-+ 0.00%
-+ 0.00%
-+ 0.00%

Aeon (M) Bhd (KLSE:AEON) Could Be A Buy For Its Upcoming Dividend

Simply Wall St·05/25/2026 00:04:14
Listen to the news

Regular readers will know that we love our dividends at Simply Wall St, which is why it's exciting to see Aeon Co. (M) Bhd. (KLSE:AEON) is about to trade ex-dividend in the next 3 days. The ex-dividend date generally occurs two days before the record date, which is the day on which shareholders need to be on the company's books in order to receive a dividend. The ex-dividend date is of consequence because whenever a stock is bought or sold, the trade can take two business days or more to settle. Meaning, you will need to purchase Aeon (M) Bhd's shares before the 29th of May to receive the dividend, which will be paid on the 18th of June.

The company's next dividend payment will be RM00.045 per share, and in the last 12 months, the company paid a total of RM0.045 per share. Based on the last year's worth of payments, Aeon (M) Bhd stock has a trailing yield of around 3.9% on the current share price of RM01.14. If you buy this business for its dividend, you should have an idea of whether Aeon (M) Bhd's dividend is reliable and sustainable. So we need to investigate whether Aeon (M) Bhd can afford its dividend, and if the dividend could grow.

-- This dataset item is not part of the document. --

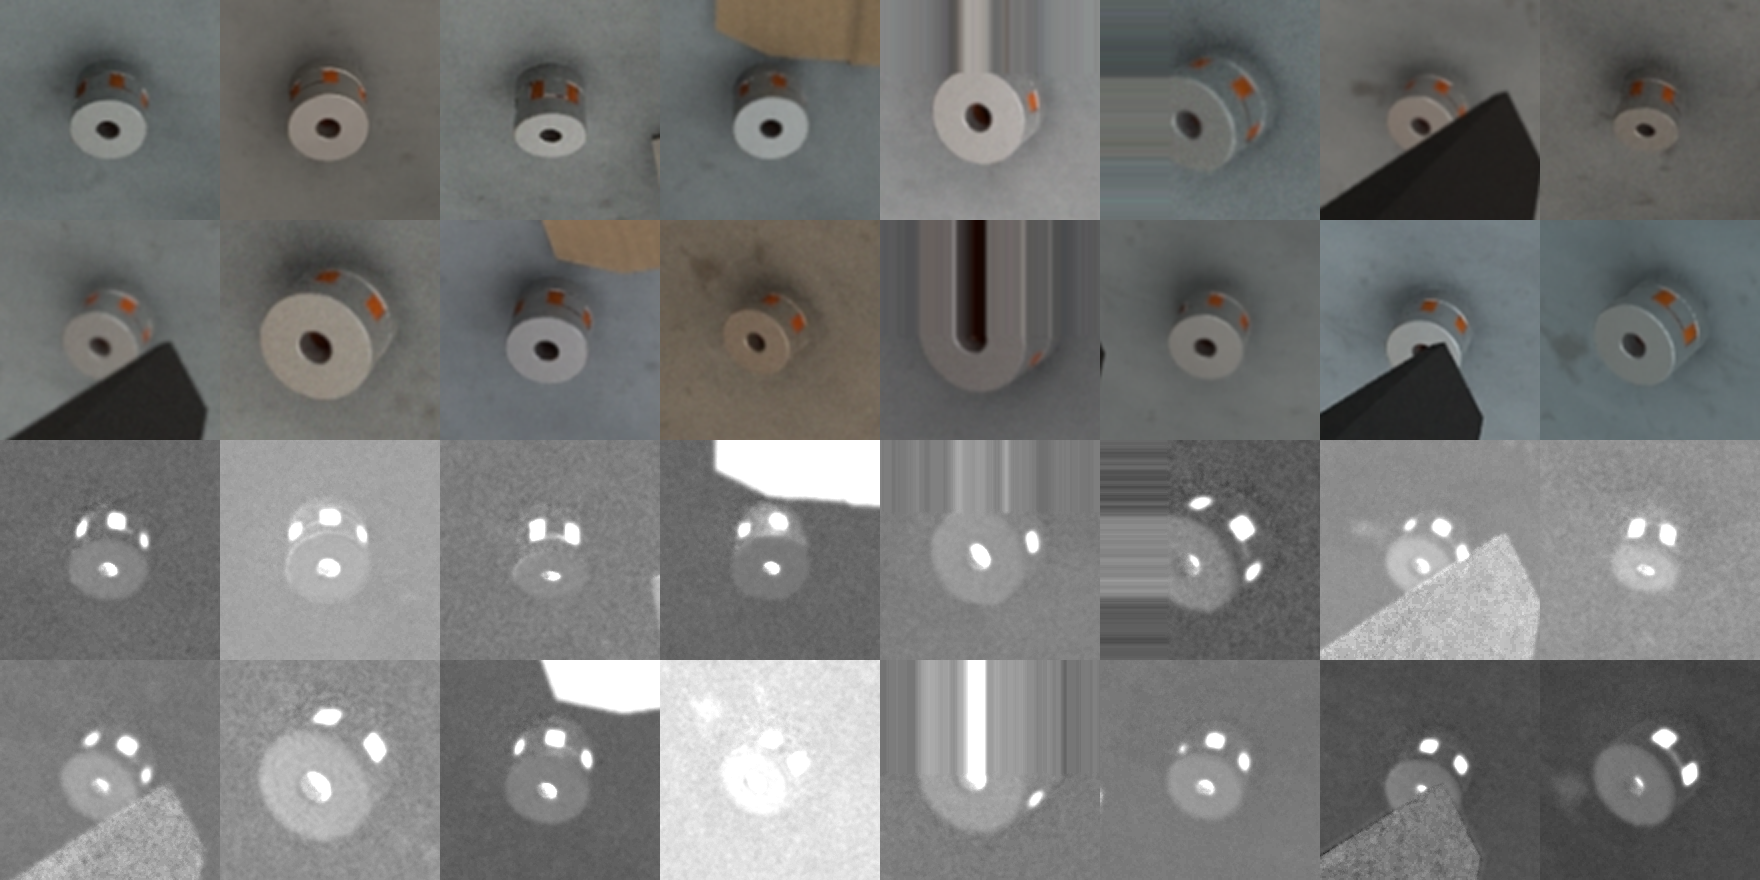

Dividends are usually paid out of company profits, so if a company pays out more than it earned then its dividend is usually at greater risk of being cut. Fortunately Aeon (M) Bhd's payout ratio is modest, at just 42% of profit. Yet cash flows are even more important than profits for assessing a dividend, so we need to see if the company generated enough cash to pay its distribution. It paid out 18% of its free cash flow as dividends last year, which is conservatively low.

It's positive to see that Aeon (M) Bhd's dividend is covered by both profits and cash flow, since this is generally a sign that the dividend is sustainable, and a lower payout ratio usually suggests a greater margin of safety before the dividend gets cut.

View our latest analysis for Aeon (M) Bhd

Click here to see the company's payout ratio, plus analyst estimates of its future dividends.

historic-dividend
KLSE:AEON Historic Dividend May 25th 2026

Have Earnings And Dividends Been Growing?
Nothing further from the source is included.